Pour s’en rendre compte, sortons des quartiers parisiens pour observer la plage d’Etretat d’en haut d’une falaise. Finalement, ce que je me représente de réalité autour de moi n’a rien d’absolument essentiel puisque mes sens et ma cognition jouent un premier rôle de médiation entre moi-même et mon environnement. Ensemble ils captent, encodent, traitent et restituent un nombre incalculable de signes et d’informations. Imaginons maintenant que ce même panorama normand me soit envoyé en vidéo par un ami, pendant que je suis au fond de mon lit. L’application ne vient ajouter que de nombreux maillons supplémentaires à la chaîne de médiation cognitivement initiée par mon cerveau et sensiblement engendrée par mes sens. Autrement dit, elle ne me sépare qu’un peu plus — un peu moins affirmeront les plus béas— de la pure réalité. Elle me la représente de façon plus petite, aplanie, et me prive encore de certaines sensations comme l’odeur ou le toucher. Or il s’agit bien d’une différence de degré, et non de nature. La vérité vraie, elle, est ailleurs. Certains pourront arguer qu’elle n’existe pas. D’autres, plus prudent, l’estimeront bien trop éloignée des derniers sentiers battus qui nous sont encore accessibles, à nous, petites créatures mortelles déterminées par le temps.
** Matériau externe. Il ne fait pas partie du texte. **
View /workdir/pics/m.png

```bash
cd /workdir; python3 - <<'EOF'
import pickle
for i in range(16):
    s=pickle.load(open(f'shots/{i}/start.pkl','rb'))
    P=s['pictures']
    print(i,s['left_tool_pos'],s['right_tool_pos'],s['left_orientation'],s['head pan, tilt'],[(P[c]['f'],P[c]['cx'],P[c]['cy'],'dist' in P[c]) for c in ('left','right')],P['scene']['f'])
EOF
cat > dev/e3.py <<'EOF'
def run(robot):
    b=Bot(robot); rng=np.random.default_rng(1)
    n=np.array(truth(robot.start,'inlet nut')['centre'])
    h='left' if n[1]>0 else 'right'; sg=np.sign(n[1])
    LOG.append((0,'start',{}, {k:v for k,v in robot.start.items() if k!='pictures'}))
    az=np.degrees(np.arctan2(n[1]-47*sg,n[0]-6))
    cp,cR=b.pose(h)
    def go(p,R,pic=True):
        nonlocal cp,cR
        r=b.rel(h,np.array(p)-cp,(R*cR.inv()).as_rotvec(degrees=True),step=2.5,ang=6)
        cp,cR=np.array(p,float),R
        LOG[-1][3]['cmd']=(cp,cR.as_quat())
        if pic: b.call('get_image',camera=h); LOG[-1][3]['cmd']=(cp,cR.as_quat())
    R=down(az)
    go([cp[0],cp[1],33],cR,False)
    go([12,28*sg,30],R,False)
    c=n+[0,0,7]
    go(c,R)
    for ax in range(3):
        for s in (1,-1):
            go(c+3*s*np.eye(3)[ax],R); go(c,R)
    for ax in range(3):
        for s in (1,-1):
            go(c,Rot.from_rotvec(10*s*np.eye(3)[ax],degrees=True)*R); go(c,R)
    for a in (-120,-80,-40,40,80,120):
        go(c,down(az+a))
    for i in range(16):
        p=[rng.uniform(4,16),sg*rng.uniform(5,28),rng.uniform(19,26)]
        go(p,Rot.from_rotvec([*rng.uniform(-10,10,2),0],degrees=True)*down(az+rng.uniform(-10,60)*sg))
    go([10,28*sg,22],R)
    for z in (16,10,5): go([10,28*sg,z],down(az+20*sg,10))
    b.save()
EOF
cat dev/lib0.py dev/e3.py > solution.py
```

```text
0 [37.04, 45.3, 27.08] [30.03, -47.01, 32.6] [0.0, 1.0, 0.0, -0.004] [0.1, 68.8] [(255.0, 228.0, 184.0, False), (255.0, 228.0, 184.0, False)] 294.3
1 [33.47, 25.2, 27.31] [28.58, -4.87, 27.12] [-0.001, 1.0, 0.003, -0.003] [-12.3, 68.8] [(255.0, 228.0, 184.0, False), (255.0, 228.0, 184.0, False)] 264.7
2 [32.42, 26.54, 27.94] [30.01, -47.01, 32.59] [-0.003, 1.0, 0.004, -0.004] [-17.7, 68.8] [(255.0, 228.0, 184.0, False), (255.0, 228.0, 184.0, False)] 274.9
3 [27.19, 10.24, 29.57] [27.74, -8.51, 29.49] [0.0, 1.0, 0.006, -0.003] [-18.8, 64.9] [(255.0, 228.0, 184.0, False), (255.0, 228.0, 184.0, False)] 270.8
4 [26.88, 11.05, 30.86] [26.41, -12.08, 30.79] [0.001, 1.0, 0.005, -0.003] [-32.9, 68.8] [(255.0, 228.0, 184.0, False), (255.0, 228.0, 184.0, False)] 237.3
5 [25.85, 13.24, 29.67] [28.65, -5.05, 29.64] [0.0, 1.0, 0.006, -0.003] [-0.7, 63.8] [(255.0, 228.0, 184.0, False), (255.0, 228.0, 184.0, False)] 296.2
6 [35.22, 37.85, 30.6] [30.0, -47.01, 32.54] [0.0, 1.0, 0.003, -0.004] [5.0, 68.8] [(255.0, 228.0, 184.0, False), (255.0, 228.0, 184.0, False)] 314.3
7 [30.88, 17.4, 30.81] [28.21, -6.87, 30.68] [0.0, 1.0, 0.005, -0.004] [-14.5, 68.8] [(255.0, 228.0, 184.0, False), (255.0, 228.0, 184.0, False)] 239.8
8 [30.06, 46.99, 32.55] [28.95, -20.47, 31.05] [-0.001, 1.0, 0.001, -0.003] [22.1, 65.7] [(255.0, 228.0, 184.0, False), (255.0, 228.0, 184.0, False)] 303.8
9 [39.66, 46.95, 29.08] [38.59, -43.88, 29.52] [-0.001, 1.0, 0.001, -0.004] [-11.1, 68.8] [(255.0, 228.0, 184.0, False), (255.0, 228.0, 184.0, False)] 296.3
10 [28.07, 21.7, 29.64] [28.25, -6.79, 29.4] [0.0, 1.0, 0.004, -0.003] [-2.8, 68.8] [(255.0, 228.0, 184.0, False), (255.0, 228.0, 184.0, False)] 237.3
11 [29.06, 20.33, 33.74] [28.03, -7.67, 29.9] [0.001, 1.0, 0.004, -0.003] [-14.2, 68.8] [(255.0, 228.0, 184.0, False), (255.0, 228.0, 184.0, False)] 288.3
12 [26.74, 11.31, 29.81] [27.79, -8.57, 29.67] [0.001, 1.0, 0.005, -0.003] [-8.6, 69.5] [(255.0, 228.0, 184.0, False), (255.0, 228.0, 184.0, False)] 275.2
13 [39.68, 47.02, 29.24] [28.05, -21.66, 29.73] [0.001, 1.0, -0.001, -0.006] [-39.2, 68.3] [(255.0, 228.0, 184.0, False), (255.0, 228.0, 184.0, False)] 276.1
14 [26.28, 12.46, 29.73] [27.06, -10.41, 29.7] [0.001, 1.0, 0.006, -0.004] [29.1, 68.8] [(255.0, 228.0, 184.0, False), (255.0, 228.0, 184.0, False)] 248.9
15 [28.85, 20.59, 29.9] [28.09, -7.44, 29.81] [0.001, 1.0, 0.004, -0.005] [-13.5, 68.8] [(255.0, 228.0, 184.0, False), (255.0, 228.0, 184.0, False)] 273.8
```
La vidéo d’Etretat, comme les snaps envoyés à mon amie, ne sont donc ni exclusivement virtuels, ni essentiellement irréels. Ils incorporent tout simplement davantage de médiation et modifient le référentiel à travers lequel nous percevons la réalité. Mais que dira-t-on lorsque la technologie sera en mesure de simuler à l’identique notre présence au sein d’environnements hologrammiques ? Au final, il y a deux principaux caractères dont ces représentations virtuelle du monde se retrouvent strictement dépourvues: le spatial et le biologique. Qu’on pourrait rassembler en un seul: le physique. On gagnerait alors tous en clairvoyance si l’on pensait désormais ensemble, mêlées pour le meilleur comme pour le pire, ces deux notions de réalité et de virtualité. Et pour cela, commencer par substituer dans notre langage commun un antagonisme fallacieux par un autre plus honnête, à savoir réel/virtuel par physique/virtuel. On pourra ainsi affirmer haut et fort que “Oui ! Le virtuel est bien réel, c’est physique qu’il n’est pas”.